Blood Gorgons - By Henry Zou Page 0,91

Barsabbas raised his head to see Sindul sprint through the door. The dark eldar raider had salvaged a splinter rifle and fired it on automatic, whistling splinter shots into the room.

It was not much, but it gave Barsabbas the brief opportunity he needed. Reeling, he withdrew from the maul of incubi, ejecting his spent clip and slamming home a fresh one.

Vomit drooled from his muzzle grille. He cleared his head and unhinged a grenade cluster from his chain loops.

‘Down, Sindul, down!’

Tugging out the top pin, he allowed the grenades to cook off for a half count. The delay cost him a splinter shot to the neck seal. Hissing with agony, Barsabbas launched the grenade as a reflex action, skipping it across the rockcrete at an awkward angle. Turning his back to the grenade, he hunched down to make himself a small target.

There was a string of clapping eruptions.
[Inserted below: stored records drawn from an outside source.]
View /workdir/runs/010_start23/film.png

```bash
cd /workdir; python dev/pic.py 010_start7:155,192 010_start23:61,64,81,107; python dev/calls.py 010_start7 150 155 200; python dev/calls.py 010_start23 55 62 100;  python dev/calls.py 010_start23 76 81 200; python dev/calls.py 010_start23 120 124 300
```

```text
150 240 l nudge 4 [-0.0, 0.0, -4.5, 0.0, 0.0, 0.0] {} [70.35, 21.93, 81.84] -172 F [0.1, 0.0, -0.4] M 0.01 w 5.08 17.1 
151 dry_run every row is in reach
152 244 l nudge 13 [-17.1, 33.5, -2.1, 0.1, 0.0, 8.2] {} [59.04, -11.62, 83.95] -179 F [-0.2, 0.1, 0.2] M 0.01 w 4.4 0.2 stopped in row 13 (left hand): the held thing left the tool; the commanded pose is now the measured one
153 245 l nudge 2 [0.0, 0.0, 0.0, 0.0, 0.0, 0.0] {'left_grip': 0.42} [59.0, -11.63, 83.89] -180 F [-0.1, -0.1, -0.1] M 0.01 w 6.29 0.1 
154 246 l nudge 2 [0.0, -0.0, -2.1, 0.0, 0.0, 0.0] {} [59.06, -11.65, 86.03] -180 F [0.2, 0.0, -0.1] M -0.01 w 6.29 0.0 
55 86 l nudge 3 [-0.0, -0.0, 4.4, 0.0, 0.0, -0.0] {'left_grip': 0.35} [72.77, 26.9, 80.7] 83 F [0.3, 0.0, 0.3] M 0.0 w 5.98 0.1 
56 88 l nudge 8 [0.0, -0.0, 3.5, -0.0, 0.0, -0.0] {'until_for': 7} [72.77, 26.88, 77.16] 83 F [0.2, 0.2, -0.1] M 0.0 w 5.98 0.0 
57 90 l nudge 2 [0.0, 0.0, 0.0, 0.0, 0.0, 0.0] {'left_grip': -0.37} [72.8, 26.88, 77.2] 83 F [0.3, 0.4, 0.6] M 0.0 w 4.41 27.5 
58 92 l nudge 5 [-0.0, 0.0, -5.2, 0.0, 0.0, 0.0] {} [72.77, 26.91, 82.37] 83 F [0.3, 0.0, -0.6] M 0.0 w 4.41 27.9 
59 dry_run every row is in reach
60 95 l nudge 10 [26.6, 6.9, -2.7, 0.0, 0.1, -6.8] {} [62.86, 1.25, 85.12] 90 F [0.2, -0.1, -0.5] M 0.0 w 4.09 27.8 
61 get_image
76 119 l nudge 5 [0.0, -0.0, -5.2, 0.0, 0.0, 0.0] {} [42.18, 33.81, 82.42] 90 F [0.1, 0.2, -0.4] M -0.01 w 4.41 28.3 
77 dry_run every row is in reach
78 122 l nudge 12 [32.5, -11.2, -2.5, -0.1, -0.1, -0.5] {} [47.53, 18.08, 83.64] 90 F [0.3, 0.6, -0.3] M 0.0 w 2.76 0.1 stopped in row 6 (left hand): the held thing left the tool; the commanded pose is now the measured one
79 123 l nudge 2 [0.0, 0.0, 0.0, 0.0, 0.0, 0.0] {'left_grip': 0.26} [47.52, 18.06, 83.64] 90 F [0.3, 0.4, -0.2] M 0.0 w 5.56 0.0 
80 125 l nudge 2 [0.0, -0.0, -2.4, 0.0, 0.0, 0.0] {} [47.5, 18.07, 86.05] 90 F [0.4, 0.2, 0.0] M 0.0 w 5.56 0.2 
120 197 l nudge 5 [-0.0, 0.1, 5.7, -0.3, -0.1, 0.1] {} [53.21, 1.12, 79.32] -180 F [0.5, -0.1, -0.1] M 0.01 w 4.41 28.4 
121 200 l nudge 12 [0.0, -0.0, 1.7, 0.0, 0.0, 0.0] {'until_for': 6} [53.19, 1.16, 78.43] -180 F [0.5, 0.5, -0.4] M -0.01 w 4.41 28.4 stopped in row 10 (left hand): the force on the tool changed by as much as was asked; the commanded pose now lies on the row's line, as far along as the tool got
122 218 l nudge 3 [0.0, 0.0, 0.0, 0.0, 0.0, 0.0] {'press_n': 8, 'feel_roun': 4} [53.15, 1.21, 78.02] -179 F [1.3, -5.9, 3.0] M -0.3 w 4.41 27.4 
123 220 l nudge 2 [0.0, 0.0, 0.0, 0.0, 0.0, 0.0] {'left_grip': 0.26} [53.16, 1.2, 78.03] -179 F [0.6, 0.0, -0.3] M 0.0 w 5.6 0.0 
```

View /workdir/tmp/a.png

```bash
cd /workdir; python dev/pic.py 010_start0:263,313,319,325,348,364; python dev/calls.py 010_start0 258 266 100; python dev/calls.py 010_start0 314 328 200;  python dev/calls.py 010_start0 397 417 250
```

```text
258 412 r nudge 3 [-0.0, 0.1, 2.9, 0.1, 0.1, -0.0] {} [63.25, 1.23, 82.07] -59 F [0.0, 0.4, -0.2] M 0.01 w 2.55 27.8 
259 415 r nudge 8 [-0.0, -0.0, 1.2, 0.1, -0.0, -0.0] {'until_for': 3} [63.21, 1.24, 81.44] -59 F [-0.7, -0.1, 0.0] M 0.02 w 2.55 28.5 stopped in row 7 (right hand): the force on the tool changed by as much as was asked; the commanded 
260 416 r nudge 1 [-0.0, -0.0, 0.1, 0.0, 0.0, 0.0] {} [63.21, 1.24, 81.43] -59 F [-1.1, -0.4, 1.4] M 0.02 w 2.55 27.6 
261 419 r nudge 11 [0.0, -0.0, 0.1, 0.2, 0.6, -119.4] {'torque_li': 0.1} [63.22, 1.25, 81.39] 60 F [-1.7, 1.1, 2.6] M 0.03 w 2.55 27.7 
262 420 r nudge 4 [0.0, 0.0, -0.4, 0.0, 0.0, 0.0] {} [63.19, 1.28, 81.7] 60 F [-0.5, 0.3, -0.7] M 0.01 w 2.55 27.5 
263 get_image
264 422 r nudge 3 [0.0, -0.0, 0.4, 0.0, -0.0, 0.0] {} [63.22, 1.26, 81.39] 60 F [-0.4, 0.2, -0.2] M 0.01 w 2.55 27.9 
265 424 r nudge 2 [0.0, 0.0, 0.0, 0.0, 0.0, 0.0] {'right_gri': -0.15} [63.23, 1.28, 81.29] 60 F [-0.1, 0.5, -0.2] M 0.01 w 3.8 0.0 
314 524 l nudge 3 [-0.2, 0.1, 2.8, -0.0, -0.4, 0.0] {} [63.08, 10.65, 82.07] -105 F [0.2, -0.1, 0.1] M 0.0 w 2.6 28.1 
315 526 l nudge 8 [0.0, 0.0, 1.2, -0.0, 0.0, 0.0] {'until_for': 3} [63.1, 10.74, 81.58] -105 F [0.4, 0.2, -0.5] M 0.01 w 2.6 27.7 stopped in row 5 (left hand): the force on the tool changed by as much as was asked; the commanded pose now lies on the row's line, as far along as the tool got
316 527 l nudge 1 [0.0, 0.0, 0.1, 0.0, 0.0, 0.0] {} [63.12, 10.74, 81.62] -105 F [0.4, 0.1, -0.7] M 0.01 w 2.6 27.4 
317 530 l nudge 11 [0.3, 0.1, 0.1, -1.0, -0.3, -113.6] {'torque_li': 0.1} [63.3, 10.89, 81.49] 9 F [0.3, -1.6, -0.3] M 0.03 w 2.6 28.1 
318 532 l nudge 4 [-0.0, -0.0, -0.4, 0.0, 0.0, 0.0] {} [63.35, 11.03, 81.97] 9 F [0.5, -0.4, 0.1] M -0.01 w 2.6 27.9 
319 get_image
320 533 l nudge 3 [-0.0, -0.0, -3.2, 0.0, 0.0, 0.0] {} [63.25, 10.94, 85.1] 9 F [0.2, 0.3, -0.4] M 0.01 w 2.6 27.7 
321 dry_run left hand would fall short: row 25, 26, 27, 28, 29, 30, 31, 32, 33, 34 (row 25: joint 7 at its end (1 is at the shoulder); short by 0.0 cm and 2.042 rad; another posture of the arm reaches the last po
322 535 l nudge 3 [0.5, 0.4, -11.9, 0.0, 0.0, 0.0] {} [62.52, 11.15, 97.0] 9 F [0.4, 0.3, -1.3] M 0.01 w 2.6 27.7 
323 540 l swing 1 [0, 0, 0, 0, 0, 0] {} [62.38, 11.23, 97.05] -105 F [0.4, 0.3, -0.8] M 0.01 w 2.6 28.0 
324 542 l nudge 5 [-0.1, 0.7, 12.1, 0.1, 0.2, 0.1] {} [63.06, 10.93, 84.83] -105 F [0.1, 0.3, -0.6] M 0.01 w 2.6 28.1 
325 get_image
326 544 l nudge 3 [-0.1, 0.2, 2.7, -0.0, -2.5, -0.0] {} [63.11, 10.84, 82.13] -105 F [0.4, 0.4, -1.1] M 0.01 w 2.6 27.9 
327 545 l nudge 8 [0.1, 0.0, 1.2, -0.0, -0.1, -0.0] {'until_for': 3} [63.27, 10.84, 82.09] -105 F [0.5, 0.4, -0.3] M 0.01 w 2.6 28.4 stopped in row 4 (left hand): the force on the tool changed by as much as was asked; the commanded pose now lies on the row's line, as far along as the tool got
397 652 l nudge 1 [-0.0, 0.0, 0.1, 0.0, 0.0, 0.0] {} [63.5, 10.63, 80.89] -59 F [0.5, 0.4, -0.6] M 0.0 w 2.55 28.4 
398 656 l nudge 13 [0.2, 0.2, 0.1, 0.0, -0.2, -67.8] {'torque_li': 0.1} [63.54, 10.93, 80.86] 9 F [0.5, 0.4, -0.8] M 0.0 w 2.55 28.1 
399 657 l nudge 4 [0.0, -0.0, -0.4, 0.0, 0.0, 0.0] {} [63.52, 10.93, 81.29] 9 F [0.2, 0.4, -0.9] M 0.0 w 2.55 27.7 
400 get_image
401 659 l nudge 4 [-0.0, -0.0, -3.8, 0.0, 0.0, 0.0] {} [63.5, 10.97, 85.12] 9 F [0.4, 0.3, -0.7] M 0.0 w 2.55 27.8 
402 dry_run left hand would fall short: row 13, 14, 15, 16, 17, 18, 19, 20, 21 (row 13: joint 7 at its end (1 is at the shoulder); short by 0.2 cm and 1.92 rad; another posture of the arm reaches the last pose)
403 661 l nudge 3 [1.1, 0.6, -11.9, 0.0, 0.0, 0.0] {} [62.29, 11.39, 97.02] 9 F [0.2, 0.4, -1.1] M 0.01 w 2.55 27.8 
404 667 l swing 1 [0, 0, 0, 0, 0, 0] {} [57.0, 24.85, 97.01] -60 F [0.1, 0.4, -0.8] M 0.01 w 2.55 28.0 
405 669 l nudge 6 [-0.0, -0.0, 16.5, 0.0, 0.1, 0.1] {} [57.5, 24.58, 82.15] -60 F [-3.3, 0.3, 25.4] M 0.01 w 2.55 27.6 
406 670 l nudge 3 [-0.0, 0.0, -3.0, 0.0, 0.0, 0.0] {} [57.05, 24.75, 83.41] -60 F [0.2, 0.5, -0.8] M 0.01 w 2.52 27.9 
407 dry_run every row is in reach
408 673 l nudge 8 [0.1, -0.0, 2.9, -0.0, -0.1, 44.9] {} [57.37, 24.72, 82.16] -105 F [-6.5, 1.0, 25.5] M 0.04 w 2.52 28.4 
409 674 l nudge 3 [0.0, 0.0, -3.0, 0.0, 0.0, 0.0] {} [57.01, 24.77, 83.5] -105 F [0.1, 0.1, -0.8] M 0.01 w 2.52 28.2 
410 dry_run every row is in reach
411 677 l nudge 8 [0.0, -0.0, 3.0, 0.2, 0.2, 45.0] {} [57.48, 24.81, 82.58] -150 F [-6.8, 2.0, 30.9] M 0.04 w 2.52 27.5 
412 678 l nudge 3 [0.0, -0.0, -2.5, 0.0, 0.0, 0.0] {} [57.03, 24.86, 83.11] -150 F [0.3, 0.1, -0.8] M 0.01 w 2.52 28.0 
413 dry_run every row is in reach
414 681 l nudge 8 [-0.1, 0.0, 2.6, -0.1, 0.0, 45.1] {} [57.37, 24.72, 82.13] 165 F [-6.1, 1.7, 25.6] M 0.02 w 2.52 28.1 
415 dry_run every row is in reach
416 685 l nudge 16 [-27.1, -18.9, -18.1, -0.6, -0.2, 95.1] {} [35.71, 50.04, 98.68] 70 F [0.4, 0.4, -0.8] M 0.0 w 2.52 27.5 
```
It felt like someone had pushed him from behind. He turned into the smoke and began firing. But there was little need. The half-dozen incubi had been crumpled, their bodies contorted on the ground, their limbs rearranged and pockmarked with shrapnel holes.

Above the muffled quiet of the aftershock, Barsabbas heard Sindul stir some distance away, coughing and spitting words in his harsh language. Parting the smoke with his hands, the bond‐brother staggered towards his captive. Although he had taken multiple lacerations and some minor internal injuries, Barsabbas felt no pain. He could only concentrate on the pain that ached in his primary left lung – Sargaul’s pain. The cold often made it worse. It was a good pain, for without it, there would be no Sargaul.

‘Brother Sargaul,’ Barsabbas called out.

The solitary figure in the distance raised his head, as if startled from sleep. Even at a distance, Barsabbas could recognise the deep‐set eyes, the heavy brow and the missing ear.

135

‘Sargaul,’ Barsabbas said, drawing closer. He peeled off his helmet, sucking in deep breaths of dirty, smoky air.

Sargaul looked at him vacantly, expressionless. Finally, he opened his mouth as if finding the right words was an intense focus of will.

‘Who are you?’ he asked.

SHAFTS OF SUNLIGHT, paper‐thin, glowed between the cracks of the boarded windows. They rendered the room in shades of brown, black and a hazy, egg‐yolk yellow. The generator silos waited in the back, sleeping giants that had not stirred for centuries, their turbines suffocating under bales of dust. There, chained between two iron cylinders, sitting upon the tiled floor, was Bond‐Brother Sargaul.

His armour had been shed in a dismembered heap nearby and a red shuka, salvaged and ill‐fitting, was coiled around his waist. Track marks – bruised, ugly holes that scarred his neck, abdomen and wrists – contrasted with his white skin. Parts of him had been surgically tampered with, the sutured slits in his skin still clearly visible. The stitch marks were long and some were infected. Barsabbas could feel his own skin tingle in sympathetic horror.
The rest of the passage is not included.